La libertà, inoltre, esige la responsabilità, riconoscendo che la rivendicazione dei propri diritti deve procedere parallelamente con il riconoscimento di quelli degli altri. Nessuno è un bene «solo per se stesso»; ognuno è indissolubilmente unito agli altri, dipendendone in molteplici modi; e la nostra realizzazione avviene unicamente con la loro collaborazione. Siamo nati nudi, bisognosi dell’altro, dipendenti in modo assoluto da chi appagava e appaga i nostri bisogni. E’ sufficiente rammentare le molte persone che operano ogni giorno per noi e i tanti ai quali dobbiamo riferirci in ogni circostanza. Reputare la responsabilità nemica della libertà è un autentico paradosso perché da soli, non potremmo garantirci nessun diritto. Il nocciolo del problema è dunque il bene etico che orienta la libertà nei confronti della dimensione umana e sociale globale. Riferiamoci alle tematiche riguardanti la vita, il rispetto di questa precede il diritto alla libertà poichè per essere liberi è indispensabile essere vivi.

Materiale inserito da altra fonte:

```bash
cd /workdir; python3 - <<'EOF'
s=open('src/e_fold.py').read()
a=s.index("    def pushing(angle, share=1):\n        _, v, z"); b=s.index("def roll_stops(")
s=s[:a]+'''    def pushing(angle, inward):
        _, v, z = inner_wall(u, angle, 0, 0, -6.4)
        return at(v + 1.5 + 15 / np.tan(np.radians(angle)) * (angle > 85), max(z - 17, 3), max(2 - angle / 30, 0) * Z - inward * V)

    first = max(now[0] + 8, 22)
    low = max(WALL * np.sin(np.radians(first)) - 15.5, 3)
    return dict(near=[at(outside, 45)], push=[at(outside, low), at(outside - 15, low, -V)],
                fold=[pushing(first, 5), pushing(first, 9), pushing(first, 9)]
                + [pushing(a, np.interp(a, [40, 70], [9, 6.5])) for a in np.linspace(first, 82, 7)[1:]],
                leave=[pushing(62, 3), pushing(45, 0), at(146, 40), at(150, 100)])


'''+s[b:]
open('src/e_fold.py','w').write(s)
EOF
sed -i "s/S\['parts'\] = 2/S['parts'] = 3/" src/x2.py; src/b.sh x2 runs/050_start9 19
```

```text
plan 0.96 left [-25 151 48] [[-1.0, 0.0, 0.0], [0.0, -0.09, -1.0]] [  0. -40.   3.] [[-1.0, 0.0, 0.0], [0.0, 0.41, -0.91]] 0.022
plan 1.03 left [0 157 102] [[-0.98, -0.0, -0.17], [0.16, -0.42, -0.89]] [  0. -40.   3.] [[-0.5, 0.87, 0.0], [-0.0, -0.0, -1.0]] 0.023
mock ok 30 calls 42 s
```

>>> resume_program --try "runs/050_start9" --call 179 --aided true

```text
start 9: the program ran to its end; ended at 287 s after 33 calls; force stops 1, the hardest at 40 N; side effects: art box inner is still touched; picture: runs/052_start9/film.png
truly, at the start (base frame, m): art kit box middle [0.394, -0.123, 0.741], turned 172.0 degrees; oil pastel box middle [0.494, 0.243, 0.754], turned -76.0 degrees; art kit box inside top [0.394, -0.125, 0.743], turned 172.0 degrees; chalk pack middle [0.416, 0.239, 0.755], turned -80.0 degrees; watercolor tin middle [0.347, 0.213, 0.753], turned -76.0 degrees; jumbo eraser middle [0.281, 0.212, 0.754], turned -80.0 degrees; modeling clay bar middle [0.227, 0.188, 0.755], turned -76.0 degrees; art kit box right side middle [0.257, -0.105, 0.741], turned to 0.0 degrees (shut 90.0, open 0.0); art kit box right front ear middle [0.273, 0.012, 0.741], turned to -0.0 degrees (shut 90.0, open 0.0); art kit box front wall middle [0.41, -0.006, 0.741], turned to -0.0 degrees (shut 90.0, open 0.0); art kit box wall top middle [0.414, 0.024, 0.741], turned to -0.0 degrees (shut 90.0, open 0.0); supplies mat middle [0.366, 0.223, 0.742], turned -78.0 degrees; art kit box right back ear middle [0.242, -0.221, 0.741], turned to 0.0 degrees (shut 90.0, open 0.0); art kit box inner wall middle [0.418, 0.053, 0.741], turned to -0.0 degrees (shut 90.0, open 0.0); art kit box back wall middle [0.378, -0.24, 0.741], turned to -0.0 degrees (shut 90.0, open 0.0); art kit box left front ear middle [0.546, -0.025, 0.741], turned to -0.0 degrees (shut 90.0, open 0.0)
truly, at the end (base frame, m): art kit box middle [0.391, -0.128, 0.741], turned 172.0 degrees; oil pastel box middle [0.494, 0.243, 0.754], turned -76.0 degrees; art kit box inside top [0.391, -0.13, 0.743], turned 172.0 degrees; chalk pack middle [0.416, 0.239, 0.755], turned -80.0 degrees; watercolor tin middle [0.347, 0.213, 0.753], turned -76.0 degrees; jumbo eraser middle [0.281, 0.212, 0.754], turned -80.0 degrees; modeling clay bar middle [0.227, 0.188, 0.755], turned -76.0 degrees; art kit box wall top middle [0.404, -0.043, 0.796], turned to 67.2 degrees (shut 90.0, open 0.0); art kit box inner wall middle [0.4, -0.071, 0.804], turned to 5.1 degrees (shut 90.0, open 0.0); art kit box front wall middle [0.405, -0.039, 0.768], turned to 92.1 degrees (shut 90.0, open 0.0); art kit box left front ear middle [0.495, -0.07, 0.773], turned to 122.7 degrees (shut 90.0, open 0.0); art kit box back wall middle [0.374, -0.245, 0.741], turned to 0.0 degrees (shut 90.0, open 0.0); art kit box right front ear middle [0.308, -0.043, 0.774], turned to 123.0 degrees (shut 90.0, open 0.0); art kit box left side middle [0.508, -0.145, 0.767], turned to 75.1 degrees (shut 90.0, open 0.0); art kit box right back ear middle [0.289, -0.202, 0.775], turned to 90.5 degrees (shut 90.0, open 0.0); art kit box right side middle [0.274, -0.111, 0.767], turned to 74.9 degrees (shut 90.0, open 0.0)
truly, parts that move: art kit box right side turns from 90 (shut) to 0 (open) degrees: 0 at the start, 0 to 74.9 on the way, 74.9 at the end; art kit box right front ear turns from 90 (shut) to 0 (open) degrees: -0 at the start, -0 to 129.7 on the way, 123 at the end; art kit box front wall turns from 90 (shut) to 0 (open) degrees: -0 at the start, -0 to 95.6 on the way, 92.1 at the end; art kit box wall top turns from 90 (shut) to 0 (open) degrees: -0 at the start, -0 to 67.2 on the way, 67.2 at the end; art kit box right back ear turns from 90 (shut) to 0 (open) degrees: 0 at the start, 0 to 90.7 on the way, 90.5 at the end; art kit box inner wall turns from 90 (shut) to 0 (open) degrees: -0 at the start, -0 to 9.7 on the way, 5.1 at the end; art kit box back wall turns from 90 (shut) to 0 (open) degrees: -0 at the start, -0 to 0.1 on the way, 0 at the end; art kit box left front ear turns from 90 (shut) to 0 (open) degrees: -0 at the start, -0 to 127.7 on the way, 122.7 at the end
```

Nel contesto cristiano la libertà assume un significato ancora più ampio, consentendo la totale adesione alla volontà di Dio che invita l’uomo alla salvezza e alla costruzione di un mondo migliore e più fraterno. Di conseguenza non dobbiamo temere di fissare lo sguardo sul Signore Gesù per comprendere sempre meglio l’autentico significato di questa caratteristica della nostra esistenza. Unicamente Cristo ci può distogliere dal lasciarci incatenare dai mille lacci che la società sta apponendo alle nostre caviglie per privarci della pace del cuore, l’unica che ci consente di scrutare il domani con speranza e con ottimismo. Ammoniva il filosofo greco Tucidide: «La felicità dipende dall’essere liberi ma la libertà dipende dall’essere coraggiosi».